Women for Women Foundation
Rebeckah Kiser no había tenido nunca una relación directa con el mundo de la cooperación (aunque había trabajado anteriormente con mujeres en EE.UU.). En realidad se había dedicado toda su vida a la venta de cosméticos de una conocida marca norteamericana en su ciudad, Colorado Springs. Sin embargo, en 2004, en un viaje a Etiopía su vida cambió para siempre. El guía turístico que la acompañaba le habló de que su hermana padecía fístula obstétric y le pidió ayuda, ya que no conseguía tratamiento médico para ella.

Cuando conoció esta terrible realidad, Rebeckah Kiser decidió que tenía que hacer algo, y así fue: fundó Women for Women Foundation, una organización sin ánimo de lucro que acoge a estas mujeres y jóvenes abandonadas y olvidadas y que les ofrece acogida y atención para su recuperación física y psicológica. Consiguió la colaboración con el Hospital de Fístula de Addis Abeba y creó un hogar de acogida llamado Trampled Rose, en el que las mujeres pueden convivir en un ambiente de solidaridad y comprensión mutua mientras esperan su turno para ser operadas. En apenas dos años, Women for Women Foundation ha logrado rescatar y curar a unas 1000 mujeres y actualmente emplea a 20 personas. Actualmente necesita disponer de más espacio para acoger a más mujeres y ayudarles a reiniciar su vida valiéndose por sí mismas. Para más información y donaciones, los interesados pueden dirigirse a https://trampledrose.org

Mujeres que cambian el mundo
Esta campaña desea contribuir a que se conozcan las historias de mujeres protagonistas del cambio y la transformación de nuestro mundo, así como fortalecer el papel de la mujer en sociedades en las que se encuentra marginada, mediante conferencias y jornadas de sensibilización, entre otras actuaciones. Como se explica en su página web , la iniciativa “quiere rendir un homenaje a los millones de mujeres que con su acción silenciosa atenúan los efectos de la pobreza y la exclusión, mostrar ejemplos reales de mujeres que con su liderazgo mejoran las condiciones de vida de sus comunidades y destacar el papel indispensable de la mujer, en el Sur y en el Norte, como elemento de cambio y transformación social”. En la web de la campaña también se pueden consultar las próximas actividades de ésta, entre las que destaca una exposición del fotógrafo Hernán Zin sobre la labor de esas mujeres heroicas y nunca suficientemente bien valoradas.

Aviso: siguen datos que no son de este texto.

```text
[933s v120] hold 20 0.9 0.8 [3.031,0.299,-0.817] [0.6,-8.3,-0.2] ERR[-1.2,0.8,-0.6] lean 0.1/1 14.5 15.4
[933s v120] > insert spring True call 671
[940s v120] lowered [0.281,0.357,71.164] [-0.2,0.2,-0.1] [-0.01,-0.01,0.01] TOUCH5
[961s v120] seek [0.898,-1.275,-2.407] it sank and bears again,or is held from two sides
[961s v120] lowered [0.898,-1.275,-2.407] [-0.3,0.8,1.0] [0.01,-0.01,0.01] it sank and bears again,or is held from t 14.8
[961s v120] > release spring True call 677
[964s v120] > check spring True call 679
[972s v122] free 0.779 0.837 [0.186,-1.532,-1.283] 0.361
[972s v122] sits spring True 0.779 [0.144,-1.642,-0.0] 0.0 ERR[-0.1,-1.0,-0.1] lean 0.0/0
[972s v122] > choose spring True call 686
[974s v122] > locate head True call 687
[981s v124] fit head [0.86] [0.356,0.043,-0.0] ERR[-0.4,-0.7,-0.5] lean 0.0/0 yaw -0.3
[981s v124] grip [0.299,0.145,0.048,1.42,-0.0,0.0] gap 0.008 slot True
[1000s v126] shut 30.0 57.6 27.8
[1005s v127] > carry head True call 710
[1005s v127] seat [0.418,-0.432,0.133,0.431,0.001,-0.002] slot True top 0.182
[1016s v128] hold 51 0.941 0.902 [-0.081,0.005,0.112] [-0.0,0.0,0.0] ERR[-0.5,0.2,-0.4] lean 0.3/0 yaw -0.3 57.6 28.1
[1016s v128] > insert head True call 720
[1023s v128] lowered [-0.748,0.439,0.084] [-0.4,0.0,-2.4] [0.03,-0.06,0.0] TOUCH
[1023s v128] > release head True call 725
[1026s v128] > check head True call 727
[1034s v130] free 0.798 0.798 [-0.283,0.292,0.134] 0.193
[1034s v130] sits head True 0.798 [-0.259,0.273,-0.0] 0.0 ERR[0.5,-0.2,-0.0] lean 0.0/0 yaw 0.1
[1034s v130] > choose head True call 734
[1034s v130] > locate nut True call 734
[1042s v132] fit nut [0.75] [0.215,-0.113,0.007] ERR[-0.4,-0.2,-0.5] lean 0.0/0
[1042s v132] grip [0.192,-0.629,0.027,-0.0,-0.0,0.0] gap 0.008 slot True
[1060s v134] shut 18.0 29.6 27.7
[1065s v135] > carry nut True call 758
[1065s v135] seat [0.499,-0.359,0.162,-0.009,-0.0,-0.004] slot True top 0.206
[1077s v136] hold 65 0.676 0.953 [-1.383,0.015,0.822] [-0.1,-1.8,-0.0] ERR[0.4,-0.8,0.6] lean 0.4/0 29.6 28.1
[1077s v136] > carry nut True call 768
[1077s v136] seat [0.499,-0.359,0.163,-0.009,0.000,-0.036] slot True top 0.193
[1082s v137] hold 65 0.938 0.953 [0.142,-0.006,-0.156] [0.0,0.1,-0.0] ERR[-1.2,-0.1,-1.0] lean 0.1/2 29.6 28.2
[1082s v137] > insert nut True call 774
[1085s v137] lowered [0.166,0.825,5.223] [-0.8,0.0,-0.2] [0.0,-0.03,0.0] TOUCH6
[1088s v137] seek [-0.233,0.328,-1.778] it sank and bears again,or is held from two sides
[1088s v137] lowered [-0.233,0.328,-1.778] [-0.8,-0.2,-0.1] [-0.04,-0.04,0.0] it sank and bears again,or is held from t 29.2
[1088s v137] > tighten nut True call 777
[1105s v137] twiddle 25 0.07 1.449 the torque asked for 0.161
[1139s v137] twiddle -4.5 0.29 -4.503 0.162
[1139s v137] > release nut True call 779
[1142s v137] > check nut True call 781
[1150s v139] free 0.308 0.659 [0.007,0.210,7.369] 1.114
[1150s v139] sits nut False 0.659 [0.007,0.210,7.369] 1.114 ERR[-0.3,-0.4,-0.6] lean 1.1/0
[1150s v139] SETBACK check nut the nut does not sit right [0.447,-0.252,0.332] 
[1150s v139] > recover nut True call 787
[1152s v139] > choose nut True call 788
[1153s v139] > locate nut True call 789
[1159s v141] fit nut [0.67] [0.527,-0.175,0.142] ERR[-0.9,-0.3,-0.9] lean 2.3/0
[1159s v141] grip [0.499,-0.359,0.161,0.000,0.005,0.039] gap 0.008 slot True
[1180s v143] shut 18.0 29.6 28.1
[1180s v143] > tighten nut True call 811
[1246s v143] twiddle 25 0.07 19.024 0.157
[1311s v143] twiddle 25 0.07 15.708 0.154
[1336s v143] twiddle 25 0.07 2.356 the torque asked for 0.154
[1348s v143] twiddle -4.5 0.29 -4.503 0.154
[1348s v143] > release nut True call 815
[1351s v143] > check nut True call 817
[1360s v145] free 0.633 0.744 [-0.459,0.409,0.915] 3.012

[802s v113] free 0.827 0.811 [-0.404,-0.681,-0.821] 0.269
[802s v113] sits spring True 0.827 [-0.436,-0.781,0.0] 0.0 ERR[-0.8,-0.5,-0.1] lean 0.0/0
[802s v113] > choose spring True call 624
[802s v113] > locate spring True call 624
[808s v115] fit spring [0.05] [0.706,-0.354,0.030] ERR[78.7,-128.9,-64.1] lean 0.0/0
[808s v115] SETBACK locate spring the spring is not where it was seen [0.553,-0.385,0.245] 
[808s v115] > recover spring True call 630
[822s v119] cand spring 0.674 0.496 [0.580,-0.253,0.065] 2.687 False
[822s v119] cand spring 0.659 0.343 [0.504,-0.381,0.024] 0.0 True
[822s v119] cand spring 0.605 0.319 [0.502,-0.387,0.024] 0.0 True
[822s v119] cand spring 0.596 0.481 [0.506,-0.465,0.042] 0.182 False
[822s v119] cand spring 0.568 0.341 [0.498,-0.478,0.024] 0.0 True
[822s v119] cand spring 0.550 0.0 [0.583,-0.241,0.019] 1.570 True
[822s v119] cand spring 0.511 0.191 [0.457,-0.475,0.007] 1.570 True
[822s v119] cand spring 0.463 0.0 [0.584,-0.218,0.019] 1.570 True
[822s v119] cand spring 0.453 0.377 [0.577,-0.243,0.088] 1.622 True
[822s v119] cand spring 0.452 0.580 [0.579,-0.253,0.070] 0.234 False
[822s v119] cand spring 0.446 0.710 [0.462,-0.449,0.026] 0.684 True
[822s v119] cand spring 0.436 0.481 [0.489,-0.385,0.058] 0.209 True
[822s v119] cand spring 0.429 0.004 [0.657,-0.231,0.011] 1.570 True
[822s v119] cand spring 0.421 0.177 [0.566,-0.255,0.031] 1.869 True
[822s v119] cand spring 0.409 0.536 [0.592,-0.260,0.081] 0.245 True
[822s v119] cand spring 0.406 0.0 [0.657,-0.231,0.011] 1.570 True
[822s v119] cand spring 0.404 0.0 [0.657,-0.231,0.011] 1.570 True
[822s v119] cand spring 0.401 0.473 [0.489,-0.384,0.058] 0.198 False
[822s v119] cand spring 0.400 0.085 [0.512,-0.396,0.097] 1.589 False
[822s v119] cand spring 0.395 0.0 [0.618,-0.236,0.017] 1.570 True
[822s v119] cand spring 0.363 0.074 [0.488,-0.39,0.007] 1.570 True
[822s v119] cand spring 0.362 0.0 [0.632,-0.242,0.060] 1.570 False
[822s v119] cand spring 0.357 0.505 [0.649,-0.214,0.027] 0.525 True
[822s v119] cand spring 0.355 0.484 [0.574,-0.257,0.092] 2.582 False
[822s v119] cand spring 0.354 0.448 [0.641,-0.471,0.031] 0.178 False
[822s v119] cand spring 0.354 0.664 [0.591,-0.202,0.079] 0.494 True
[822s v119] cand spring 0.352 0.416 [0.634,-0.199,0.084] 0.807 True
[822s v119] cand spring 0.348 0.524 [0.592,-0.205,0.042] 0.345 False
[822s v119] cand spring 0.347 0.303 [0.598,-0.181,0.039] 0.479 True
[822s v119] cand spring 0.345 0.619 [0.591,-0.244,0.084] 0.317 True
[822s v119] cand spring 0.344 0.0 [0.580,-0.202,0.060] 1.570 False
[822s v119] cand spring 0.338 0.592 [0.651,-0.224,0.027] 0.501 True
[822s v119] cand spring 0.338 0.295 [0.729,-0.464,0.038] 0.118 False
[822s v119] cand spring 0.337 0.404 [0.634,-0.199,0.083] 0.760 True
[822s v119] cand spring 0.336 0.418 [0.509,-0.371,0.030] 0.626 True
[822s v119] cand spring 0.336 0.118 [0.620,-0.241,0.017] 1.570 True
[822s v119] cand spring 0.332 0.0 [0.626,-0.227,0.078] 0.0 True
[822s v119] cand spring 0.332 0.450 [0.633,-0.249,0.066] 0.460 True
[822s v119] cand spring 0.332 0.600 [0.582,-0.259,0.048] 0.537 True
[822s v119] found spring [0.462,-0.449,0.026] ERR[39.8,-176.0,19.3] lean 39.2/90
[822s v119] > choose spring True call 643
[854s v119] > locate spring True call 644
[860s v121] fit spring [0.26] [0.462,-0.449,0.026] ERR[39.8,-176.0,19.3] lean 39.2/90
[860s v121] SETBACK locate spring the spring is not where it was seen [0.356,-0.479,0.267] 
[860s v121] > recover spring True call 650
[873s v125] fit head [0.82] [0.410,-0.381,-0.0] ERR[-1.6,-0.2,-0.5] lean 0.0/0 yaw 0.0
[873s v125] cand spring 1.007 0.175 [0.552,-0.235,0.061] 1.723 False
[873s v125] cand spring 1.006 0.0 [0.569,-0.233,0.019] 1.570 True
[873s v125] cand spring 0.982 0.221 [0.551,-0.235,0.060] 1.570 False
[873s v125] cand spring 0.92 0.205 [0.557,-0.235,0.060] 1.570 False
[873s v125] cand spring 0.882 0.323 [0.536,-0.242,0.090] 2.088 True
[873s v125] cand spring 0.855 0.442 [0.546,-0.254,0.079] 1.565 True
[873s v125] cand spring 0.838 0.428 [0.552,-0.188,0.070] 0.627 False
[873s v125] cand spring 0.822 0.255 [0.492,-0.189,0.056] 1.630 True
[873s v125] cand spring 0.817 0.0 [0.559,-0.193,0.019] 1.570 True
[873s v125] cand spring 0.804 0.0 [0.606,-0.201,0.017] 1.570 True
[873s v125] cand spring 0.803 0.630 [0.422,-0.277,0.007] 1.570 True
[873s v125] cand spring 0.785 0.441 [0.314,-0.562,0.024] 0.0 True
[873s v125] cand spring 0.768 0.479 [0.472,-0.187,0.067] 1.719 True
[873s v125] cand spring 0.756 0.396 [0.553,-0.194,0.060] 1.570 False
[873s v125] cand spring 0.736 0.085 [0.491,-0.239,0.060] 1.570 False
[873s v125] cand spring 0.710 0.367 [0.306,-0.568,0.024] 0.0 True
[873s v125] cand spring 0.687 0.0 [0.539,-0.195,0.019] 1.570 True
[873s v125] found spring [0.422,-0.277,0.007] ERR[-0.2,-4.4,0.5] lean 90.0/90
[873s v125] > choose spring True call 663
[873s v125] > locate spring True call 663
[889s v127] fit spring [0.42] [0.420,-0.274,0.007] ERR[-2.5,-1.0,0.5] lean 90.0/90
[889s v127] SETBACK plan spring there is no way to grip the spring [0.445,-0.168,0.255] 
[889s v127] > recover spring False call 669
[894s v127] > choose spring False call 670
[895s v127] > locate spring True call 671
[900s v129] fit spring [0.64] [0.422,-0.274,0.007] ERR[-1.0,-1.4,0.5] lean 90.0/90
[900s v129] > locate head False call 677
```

Entre estas actividades se incluye el viaje a Madrid de mujeres cuyo trabajo representan un papel importante en el desarrollo de sus comunidades para compartir sus experiencias mediante conferencias en diferentes ciudades. Además de Rebeckah Kiser, otras de estas mujeres relevantes son Urmi Basu, presidenta de New Ligth (India); Agnes Pareyio, presidenta del programa Tasaru Ntomonok (Kenia); y Rosario Doria de Riccardi, directora ejecutiva de Actuar por Bolívar (Colombia).